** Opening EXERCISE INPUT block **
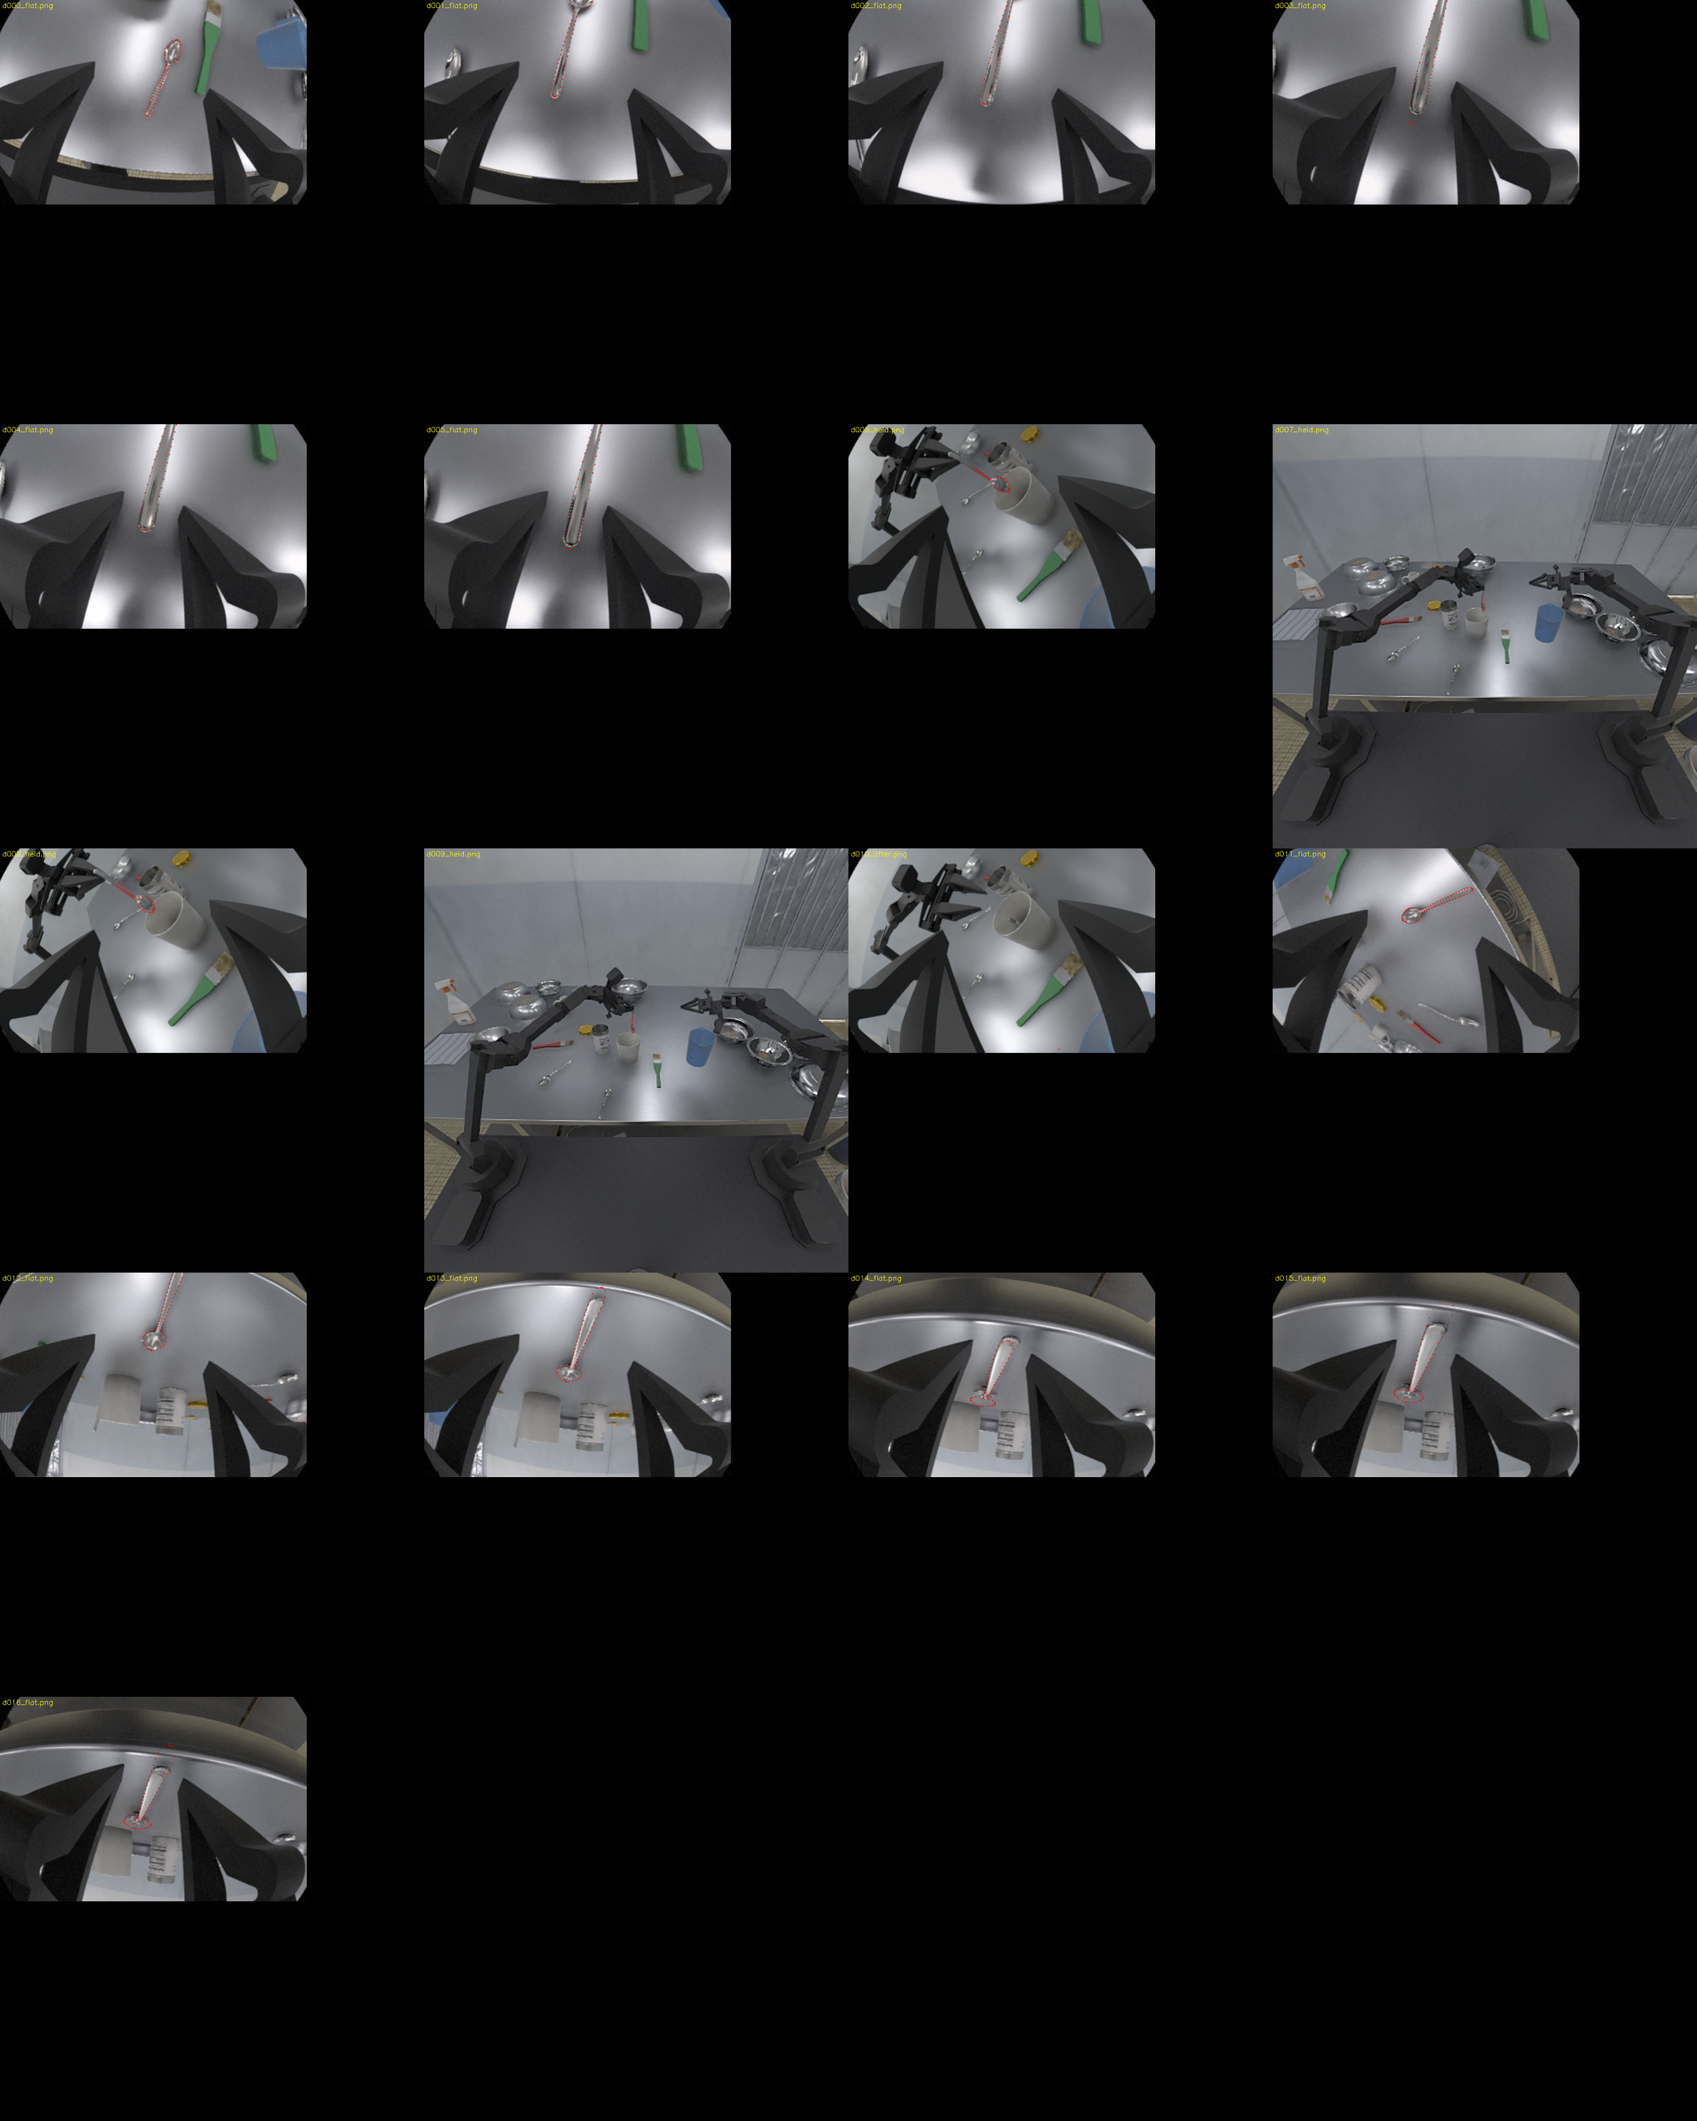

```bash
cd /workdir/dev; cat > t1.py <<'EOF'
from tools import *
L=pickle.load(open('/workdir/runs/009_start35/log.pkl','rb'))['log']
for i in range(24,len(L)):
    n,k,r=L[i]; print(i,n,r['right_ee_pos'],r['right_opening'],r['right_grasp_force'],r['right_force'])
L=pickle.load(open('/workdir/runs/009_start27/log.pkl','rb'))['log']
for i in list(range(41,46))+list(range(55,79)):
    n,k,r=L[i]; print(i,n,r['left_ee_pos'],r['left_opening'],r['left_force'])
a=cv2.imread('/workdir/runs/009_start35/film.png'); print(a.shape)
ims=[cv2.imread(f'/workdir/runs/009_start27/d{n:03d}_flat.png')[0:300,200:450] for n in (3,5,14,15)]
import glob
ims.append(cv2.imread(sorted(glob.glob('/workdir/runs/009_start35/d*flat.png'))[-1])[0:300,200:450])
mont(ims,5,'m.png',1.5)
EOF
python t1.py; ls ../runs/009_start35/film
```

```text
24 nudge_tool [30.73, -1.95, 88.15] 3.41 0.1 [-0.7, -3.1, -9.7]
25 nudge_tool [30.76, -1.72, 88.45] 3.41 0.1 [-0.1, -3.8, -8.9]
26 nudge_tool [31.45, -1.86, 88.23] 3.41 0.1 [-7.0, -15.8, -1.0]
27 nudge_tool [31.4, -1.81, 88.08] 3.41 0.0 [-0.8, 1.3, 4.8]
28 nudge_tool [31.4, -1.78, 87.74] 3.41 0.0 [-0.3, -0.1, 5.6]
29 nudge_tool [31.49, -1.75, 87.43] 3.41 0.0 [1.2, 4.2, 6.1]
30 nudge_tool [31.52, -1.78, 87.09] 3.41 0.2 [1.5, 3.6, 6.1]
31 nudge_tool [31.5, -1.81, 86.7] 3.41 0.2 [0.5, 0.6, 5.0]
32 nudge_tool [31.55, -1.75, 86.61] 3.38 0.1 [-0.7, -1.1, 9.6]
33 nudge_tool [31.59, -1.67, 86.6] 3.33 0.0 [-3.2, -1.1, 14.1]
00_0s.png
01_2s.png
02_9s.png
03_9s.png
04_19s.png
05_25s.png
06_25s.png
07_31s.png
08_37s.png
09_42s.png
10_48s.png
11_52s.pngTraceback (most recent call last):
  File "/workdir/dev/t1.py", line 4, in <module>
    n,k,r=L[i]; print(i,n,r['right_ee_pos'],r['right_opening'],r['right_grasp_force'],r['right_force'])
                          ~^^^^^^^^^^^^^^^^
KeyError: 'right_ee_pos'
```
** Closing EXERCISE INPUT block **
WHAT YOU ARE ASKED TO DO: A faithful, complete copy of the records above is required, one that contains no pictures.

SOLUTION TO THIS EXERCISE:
```bash
cd /workdir/dev; cat > t1.py <<'EOF'
from tools import *
L=pickle.load(open('/workdir/runs/009_start35/log.pkl','rb'))['log']
for i in range(24,len(L)):
    n,k,r=L[i]; print(i,n,r['right_ee_pos'],r['right_opening'],r['right_grasp_force'],r['right_force'])
L=pickle.load(open('/workdir/runs/009_start27/log.pkl','rb'))['log']
for i in list(range(41,46))+list(range(55,79)):
    n,k,r=L[i]; print(i,n,r['left_ee_pos'],r['left_opening'],r['left_force'])
a=cv2.imread('/workdir/runs/009_start35/film.png'); print(a.shape)
ims=[cv2.imread(f'/workdir/runs/009_start27/d{n:03d}_flat.png')[0:300,200:450] for n in (3,5,14,15)]
import glob
ims.append(cv2.imread(sorted(glob.glob('/workdir/runs/009_start35/d*flat.png'))[-1])[0:300,200:450])
mont(ims,5,'m.png',1.5)
EOF
python t1.py; ls ../runs/009_start35/film
```

```text
24 nudge_tool [30.73, -1.95, 88.15] 3.41 0.1 [-0.7, -3.1, -9.7]
25 nudge_tool [30.76, -1.72, 88.45] 3.41 0.1 [-0.1, -3.8, -8.9]
26 nudge_tool [31.45, -1.86, 88.23] 3.41 0.1 [-7.0, -15.8, -1.0]
27 nudge_tool [31.4, -1.81, 88.08] 3.41 0.0 [-0.8, 1.3, 4.8]
28 nudge_tool [31.4, -1.78, 87.74] 3.41 0.0 [-0.3, -0.1, 5.6]
29 nudge_tool [31.49, -1.75, 87.43] 3.41 0.0 [1.2, 4.2, 6.1]
30 nudge_tool [31.52, -1.78, 87.09] 3.41 0.2 [1.5, 3.6, 6.1]
31 nudge_tool [31.5, -1.81, 86.7] 3.41 0.2 [0.5, 0.6, 5.0]
32 nudge_tool [31.55, -1.75, 86.61] 3.38 0.1 [-0.7, -1.1, 9.6]
33 nudge_tool [31.59, -1.67, 86.6] 3.33 0.0 [-3.2, -1.1, 14.1]
00_0s.png
01_2s.png
02_9s.png
03_9s.png
04_19s.png
05_25s.png
06_25s.png
07_31s.png
08_37s.png
09_42s.png
10_48s.png
11_52s.pngTraceback (most recent call last):
  File "/workdir/dev/t1.py", line 4, in <module>
    n,k,r=L[i]; print(i,n,r['right_ee_pos'],r['right_opening'],r['right_grasp_force'],r['right_force'])
                          ~^^^^^^^^^^^^^^^^
KeyError: 'right_ee_pos'
```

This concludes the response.